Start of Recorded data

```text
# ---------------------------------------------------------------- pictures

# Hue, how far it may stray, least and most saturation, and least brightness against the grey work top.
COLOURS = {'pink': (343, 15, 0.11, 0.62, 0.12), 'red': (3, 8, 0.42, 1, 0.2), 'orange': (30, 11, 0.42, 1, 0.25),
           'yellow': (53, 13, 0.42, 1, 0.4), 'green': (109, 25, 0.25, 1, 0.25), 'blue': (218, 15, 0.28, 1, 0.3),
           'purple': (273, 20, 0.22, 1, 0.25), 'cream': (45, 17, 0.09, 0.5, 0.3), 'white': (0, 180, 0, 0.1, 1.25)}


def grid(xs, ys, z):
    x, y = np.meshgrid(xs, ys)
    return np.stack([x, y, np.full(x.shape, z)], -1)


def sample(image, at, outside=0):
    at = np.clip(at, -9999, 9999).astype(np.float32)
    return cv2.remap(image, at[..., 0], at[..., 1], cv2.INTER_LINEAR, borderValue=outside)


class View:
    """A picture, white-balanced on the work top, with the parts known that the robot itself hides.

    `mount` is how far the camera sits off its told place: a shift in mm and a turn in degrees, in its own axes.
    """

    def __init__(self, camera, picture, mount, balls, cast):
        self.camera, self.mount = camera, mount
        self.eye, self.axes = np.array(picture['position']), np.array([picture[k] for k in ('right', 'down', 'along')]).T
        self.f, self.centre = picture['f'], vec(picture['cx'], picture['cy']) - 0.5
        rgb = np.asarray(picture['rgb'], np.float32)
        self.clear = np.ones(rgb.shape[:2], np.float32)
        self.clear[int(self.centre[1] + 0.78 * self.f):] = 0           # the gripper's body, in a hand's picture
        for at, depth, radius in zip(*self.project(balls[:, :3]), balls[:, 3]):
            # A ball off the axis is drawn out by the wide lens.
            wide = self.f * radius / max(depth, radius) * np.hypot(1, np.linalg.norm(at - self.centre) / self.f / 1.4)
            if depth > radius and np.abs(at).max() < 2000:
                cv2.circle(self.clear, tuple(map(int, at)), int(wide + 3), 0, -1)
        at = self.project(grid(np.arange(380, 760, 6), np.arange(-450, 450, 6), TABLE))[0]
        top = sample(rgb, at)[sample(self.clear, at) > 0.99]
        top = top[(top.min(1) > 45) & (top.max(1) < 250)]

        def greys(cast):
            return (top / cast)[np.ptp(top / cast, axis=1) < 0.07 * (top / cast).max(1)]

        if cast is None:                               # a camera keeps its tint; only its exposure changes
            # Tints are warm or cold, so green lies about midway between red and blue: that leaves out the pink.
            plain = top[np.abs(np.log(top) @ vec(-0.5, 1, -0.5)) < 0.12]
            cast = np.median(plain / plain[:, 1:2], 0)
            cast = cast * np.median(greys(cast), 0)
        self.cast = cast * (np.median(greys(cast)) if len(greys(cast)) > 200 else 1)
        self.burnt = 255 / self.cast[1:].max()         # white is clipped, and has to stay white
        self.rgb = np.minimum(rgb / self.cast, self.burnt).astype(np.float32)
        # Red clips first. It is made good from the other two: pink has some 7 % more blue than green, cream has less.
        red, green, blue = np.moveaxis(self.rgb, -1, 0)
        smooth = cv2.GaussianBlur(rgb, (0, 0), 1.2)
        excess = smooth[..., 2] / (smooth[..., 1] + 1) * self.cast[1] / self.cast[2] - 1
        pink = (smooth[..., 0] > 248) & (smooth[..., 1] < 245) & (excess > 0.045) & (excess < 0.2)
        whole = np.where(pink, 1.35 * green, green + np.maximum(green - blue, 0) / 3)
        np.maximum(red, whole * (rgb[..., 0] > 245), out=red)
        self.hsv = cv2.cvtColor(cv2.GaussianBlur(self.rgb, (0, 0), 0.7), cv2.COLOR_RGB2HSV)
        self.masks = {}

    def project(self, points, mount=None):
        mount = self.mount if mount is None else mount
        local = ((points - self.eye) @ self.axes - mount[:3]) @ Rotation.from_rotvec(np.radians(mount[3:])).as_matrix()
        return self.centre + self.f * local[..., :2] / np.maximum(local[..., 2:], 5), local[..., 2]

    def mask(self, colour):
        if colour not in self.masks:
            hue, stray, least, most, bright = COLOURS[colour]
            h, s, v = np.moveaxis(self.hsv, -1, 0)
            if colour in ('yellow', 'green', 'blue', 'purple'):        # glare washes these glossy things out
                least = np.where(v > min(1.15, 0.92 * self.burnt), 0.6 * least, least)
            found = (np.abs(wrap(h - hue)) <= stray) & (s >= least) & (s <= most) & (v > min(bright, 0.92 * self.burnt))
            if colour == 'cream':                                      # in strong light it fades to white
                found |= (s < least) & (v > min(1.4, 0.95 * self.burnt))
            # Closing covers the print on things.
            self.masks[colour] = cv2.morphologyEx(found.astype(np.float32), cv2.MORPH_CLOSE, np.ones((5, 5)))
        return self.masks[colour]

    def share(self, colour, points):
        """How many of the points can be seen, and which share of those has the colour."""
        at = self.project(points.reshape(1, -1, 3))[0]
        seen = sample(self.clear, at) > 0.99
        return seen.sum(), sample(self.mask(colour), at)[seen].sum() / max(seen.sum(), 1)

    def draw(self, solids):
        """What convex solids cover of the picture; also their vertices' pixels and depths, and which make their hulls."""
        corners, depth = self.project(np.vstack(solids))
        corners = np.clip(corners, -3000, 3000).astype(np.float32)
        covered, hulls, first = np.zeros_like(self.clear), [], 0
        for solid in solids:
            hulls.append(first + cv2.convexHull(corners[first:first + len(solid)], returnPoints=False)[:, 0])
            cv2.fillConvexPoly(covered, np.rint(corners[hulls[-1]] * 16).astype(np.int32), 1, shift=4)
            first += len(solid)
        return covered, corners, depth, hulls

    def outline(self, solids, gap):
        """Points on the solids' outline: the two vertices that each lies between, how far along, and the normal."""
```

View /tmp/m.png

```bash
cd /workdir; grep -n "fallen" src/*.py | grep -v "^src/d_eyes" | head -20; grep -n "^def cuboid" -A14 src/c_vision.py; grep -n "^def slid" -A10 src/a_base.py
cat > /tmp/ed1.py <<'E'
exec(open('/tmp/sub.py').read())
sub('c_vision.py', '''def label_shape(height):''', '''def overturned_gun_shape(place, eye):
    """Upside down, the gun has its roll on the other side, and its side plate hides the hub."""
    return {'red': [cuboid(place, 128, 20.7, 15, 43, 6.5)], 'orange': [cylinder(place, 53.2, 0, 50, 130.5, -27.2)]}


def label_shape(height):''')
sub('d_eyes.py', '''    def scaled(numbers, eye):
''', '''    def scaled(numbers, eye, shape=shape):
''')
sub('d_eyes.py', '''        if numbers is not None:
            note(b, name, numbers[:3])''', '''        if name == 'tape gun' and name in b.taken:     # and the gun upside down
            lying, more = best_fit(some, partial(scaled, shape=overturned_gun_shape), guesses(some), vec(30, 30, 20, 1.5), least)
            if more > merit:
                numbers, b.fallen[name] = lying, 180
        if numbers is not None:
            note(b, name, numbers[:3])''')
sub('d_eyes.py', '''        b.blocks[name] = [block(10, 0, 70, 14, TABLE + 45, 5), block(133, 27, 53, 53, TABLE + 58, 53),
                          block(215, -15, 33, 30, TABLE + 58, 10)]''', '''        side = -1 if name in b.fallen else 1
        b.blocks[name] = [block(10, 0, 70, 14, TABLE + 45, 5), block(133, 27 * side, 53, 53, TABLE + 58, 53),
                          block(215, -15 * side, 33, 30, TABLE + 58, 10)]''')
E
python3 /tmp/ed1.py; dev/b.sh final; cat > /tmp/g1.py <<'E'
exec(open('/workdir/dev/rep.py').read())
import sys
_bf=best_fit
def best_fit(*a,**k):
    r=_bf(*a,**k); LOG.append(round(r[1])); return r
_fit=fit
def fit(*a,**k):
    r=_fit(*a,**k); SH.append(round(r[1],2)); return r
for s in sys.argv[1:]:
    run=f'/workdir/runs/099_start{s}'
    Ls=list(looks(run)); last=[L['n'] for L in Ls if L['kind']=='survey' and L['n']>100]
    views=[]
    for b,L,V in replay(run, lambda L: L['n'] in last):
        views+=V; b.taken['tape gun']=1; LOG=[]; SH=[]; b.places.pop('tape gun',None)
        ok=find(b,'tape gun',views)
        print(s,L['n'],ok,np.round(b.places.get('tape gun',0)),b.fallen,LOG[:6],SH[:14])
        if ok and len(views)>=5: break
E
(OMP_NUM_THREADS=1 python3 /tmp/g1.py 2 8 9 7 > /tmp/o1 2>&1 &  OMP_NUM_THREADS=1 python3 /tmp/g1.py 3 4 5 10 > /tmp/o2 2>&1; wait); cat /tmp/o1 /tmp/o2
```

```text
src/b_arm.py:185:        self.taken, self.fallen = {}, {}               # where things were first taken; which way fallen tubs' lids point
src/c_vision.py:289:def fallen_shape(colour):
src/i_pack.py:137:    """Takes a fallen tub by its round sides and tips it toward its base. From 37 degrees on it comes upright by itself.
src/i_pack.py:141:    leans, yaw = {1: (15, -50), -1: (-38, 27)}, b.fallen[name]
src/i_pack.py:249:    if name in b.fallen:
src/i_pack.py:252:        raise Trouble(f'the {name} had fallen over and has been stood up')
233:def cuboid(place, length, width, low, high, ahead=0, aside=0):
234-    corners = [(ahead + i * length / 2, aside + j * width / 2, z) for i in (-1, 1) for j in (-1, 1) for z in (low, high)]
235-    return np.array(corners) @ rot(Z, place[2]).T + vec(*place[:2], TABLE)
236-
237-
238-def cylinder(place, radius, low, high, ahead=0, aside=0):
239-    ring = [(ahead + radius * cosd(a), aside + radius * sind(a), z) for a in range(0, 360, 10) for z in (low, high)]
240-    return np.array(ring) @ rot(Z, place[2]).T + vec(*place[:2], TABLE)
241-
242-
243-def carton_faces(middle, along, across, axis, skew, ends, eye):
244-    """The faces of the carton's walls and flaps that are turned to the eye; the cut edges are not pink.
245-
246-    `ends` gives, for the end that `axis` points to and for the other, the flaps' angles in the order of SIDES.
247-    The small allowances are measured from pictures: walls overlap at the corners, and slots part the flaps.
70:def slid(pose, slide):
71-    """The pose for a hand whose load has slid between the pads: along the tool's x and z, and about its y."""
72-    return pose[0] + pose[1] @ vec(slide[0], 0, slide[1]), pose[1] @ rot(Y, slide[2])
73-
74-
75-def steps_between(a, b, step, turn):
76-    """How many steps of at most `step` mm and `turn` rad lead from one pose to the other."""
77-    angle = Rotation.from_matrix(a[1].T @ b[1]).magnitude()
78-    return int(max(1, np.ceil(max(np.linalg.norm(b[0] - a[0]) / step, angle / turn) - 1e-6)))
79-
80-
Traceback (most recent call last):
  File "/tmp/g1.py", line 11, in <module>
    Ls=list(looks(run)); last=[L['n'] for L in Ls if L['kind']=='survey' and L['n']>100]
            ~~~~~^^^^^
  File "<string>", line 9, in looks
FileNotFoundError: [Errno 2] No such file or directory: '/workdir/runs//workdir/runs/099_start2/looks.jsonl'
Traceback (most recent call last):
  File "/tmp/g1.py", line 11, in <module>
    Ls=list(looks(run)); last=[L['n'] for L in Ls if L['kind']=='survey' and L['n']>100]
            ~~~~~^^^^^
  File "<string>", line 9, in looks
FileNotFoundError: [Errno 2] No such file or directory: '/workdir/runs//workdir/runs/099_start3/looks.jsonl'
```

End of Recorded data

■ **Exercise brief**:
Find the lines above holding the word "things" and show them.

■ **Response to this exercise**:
            if colour in ('yellow', 'green', 'blue', 'purple'):        # glare washes these glossy things out
            # Closing covers the print on things.
src/b_arm.py:185:        self.taken, self.fallen = {}, {}               # where things were first taken; which way fallen tubs' lids point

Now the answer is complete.